Chemainus Theatre

Victorious


From left, Elizabeth Huber, Sue Broverman, David King,
Sam Broverman, Wayne Nicklas, Judy Cook, Nancy Hall.
Images from a profound Victoria Day Weekend.
Ten old friends having dinner together around the table while the man they have gathered to celebrate, Wayne, sits in an armchair off to the side, watching the light play over the Coast mountains above Howe Sound as nourishment enters directly through a tube in his arm.
Judy packing medical supplies into the rented Ford Flex at 5AM, helping Wayne to the passenger's seat for the short drive from Grantham's Landing to the Langdale Ferry terminal. She says she thinks of it as touring, as she's done in her dance career for decades. At 6:20, the Queen of Cowichan sets sail for Horseshoe Bay, a forty minute voyage during which Wayne and Judy stay in the vehicle, as they do while they wait at HB for another ferry, to Nanaimo, a ninety minute crossing this time.

Wayne with Nicola Cavendish, who acted with him in David King's
"Up Island" in 2008.
On the road, the Island Highway in Sam and Sue's rented car, the Ford Flex following us. Isn't it? I turn to check and see the gleaming black body of the Wayne-sized vehicle, the white roof, Judy at the wheel, Wayne reclining next to her, David in the back.
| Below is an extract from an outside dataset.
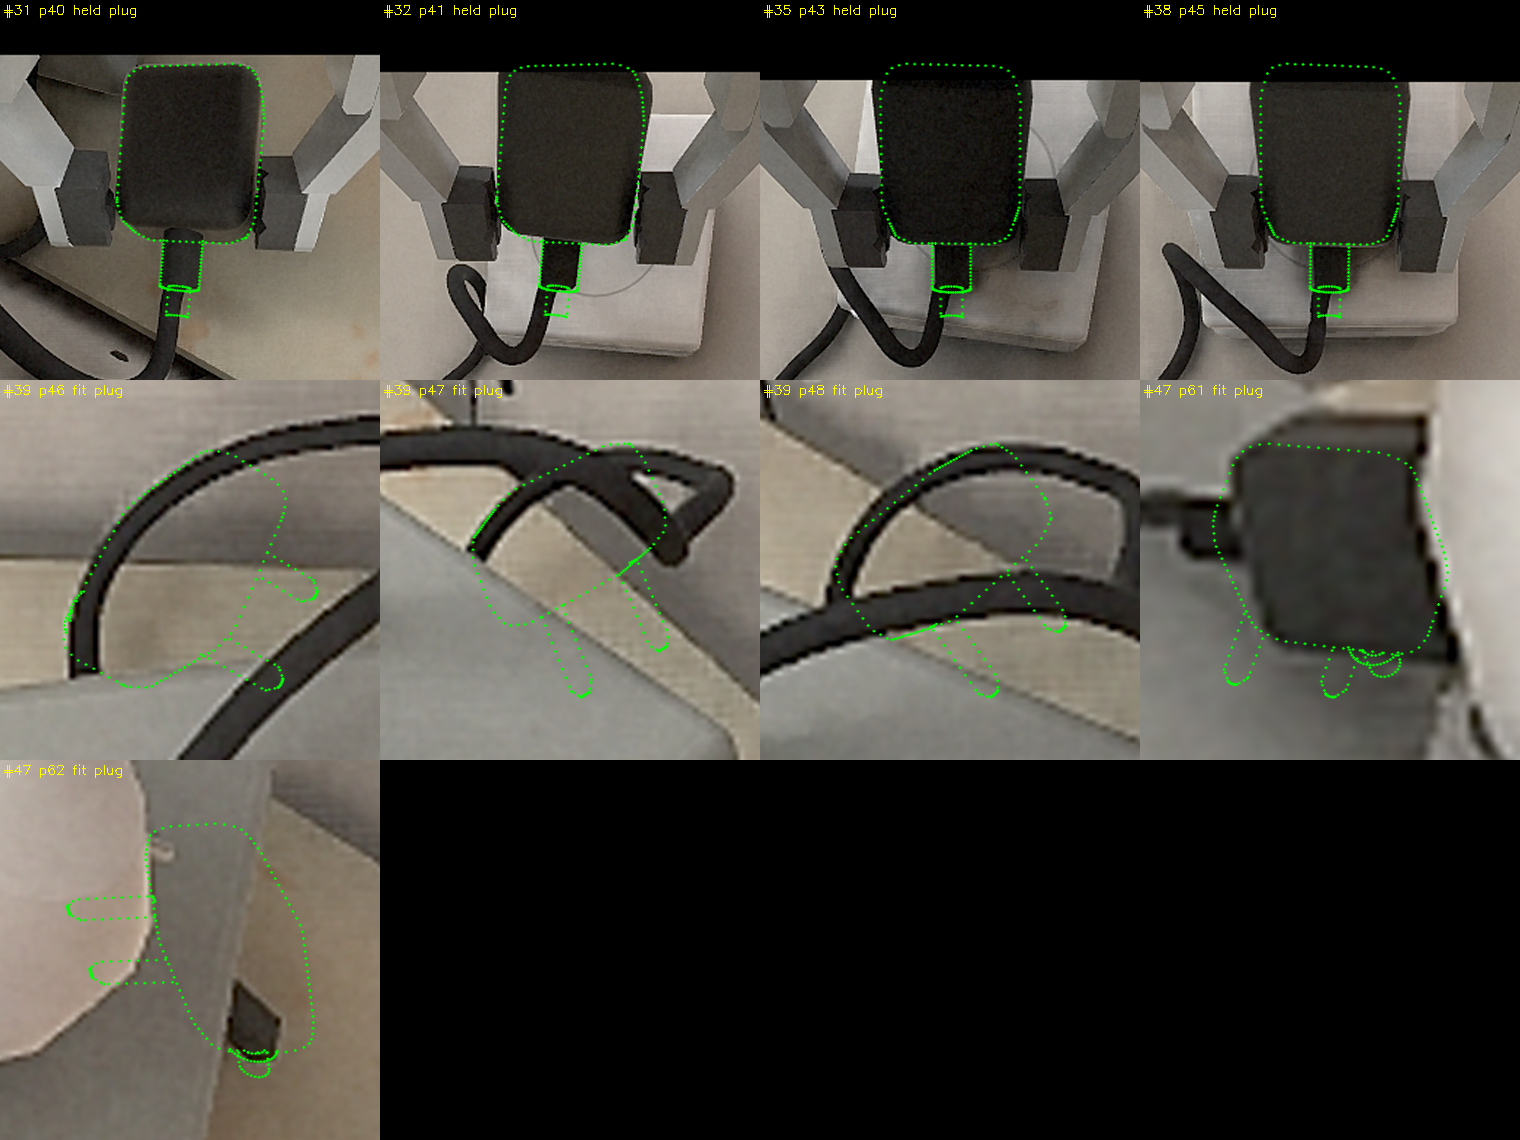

At the same time, a doppelganger Ford Flex passes us, as if heading for a destination that is not on the itinerary.
Autumn colours weave through the set of The Sunshine Boys, reds, yellows, greens, browns. A gem of a production directed by Nicola Cavendish, another friend. This play at the Chemainus Theatre, starring his old pals Nick Rice and Harry Nelkin, is what Wayne and Judy have traveled all the way from Winnipeg (via Port Moody and the Sunshine Coast) to see. But first they had to check into the hotel for a rest. At 1:45, we're waiting for the Ford Flex to pull up to the stage door. Nothing. At 1:55, we have to take our places. Still nothing. At 2:00 the show must go on, and does. Oh no! After coming all this way, have they missed it? Then, ten minutes in, a door at the top back of the theatre opens and a few people are guided to their spots to watch the heart-full performances of men who have spent their lives in the theatre, just like the characters they are playing, just like Wayne. Victorious!
At the intermission, Judy explains that it wasn't the pain that started last week as esophageal cancer continued to whittle him, nor Wayne's frailty that delayed them, but a wrong turn out of the hotel parking lot.
The "Sunshine Boys" with Wayne, Harry Nelkin as Al, left, Nicholas Rice as Willy.

When the lights flicker in the lobby, announcing the second act, Wayne grabs some of our arms to hoist himself up from the sofa, and takes a front row seat this time, which is easier for him. Towards the end of the play, Harry Nelkin (as Al Lewis) helps his old partner Nick Rice (playing Willy Clark) into bed and the resonances multiply as Willy, who doesn't want to accept that he may be finished, bluffs about the work he has lined up, and Al laments his family's plan to send him to a home for retired actors. Line after line as if narrated from the life of the tall, gaunt man watching from just below the stage.
Barely 48 hours after his final appearance in the theatre, the 59-year old Canadian actor, Winnipeg's Wayne Nicklas, died in hospital in Duncan, B.C.